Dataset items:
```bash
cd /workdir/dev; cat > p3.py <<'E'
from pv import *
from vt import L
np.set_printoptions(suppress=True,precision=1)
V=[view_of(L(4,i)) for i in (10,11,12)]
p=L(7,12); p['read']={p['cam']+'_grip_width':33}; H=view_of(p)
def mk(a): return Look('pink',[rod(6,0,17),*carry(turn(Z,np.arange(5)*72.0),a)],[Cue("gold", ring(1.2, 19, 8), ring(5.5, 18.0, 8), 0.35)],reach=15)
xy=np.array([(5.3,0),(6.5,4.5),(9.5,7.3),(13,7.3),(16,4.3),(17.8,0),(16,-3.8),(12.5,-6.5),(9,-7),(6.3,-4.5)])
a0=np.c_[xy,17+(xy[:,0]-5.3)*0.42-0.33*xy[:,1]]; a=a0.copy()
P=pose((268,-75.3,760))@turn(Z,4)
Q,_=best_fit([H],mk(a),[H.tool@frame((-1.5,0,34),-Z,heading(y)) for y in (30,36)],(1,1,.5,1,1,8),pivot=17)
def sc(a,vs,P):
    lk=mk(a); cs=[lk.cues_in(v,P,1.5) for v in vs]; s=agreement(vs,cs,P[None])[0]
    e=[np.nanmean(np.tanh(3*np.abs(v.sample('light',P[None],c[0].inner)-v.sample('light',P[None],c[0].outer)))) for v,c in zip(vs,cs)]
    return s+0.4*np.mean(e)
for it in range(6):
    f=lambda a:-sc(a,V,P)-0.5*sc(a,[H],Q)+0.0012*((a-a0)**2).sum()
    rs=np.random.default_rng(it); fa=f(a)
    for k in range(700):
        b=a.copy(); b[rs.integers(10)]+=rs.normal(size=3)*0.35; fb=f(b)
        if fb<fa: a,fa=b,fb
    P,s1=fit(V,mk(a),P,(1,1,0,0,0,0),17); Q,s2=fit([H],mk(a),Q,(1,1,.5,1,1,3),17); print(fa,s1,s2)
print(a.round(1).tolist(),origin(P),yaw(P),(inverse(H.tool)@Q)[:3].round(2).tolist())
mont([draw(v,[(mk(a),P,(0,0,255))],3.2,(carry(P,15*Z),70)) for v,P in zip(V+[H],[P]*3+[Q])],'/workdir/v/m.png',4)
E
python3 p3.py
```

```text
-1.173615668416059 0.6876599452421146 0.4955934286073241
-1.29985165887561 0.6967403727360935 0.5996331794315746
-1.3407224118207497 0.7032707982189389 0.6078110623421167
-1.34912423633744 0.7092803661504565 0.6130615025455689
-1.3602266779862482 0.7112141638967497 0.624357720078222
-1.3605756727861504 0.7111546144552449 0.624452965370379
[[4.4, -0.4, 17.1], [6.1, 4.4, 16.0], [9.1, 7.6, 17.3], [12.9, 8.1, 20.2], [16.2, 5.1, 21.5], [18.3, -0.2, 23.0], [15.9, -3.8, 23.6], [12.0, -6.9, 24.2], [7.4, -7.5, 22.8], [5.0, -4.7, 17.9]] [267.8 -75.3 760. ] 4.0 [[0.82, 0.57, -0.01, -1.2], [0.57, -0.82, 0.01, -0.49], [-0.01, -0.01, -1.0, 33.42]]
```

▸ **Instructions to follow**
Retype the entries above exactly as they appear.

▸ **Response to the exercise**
```bash
cd /workdir/dev; cat > p3.py <<'E'
from pv import *
from vt import L
np.set_printoptions(suppress=True,precision=1)
V=[view_of(L(4,i)) for i in (10,11,12)]
p=L(7,12); p['read']={p['cam']+'_grip_width':33}; H=view_of(p)
def mk(a): return Look('pink',[rod(6,0,17),*carry(turn(Z,np.arange(5)*72.0),a)],[Cue("gold", ring(1.2, 19, 8), ring(5.5, 18.0, 8), 0.35)],reach=15)
xy=np.array([(5.3,0),(6.5,4.5),(9.5,7.3),(13,7.3),(16,4.3),(17.8,0),(16,-3.8),(12.5,-6.5),(9,-7),(6.3,-4.5)])
a0=np.c_[xy,17+(xy[:,0]-5.3)*0.42-0.33*xy[:,1]]; a=a0.copy()
P=pose((268,-75.3,760))@turn(Z,4)
Q,_=best_fit([H],mk(a),[H.tool@frame((-1.5,0,34),-Z,heading(y)) for y in (30,36)],(1,1,.5,1,1,8),pivot=17)
def sc(a,vs,P):
    lk=mk(a); cs=[lk.cues_in(v,P,1.5) for v in vs]; s=agreement(vs,cs,P[None])[0]
    e=[np.nanmean(np.tanh(3*np.abs(v.sample('light',P[None],c[0].inner)-v.sample('light',P[None],c[0].outer)))) for v,c in zip(vs,cs)]
    return s+0.4*np.mean(e)
for it in range(6):
    f=lambda a:-sc(a,V,P)-0.5*sc(a,[H],Q)+0.0012*((a-a0)**2).sum()
    rs=np.random.default_rng(it); fa=f(a)
    for k in range(700):
        b=a.copy(); b[rs.integers(10)]+=rs.normal(size=3)*0.35; fb=f(b)
        if fb<fa: a,fa=b,fb
    P,s1=fit(V,mk(a),P,(1,1,0,0,0,0),17); Q,s2=fit([H],mk(a),Q,(1,1,.5,1,1,3),17); print(fa,s1,s2)
print(a.round(1).tolist(),origin(P),yaw(P),(inverse(H.tool)@Q)[:3].round(2).tolist())
mont([draw(v,[(mk(a),P,(0,0,255))],3.2,(carry(P,15*Z),70)) for v,P in zip(V+[H],[P]*3+[Q])],'/workdir/v/m.png',4)
E
python3 p3.py
```

```text
-1.173615668416059 0.6876599452421146 0.4955934286073241
-1.29985165887561 0.6967403727360935 0.5996331794315746
-1.3407224118207497 0.7032707982189389 0.6078110623421167
-1.34912423633744 0.7092803661504565 0.6130615025455689
-1.3602266779862482 0.7112141638967497 0.624357720078222
-1.3605756727861504 0.7111546144552449 0.624452965370379
[[4.4, -0.4, 17.1], [6.1, 4.4, 16.0], [9.1, 7.6, 17.3], [12.9, 8.1, 20.2], [16.2, 5.1, 21.5], [18.3, -0.2, 23.0], [15.9, -3.8, 23.6], [12.0, -6.9, 24.2], [7.4, -7.5, 22.8], [5.0, -4.7, 17.9]] [267.8 -75.3 760. ] 4.0 [[0.82, 0.57, -0.01, -1.2], [0.57, -0.82, 0.01, -0.49], [-0.01, -0.01, -1.0, 33.42]]
```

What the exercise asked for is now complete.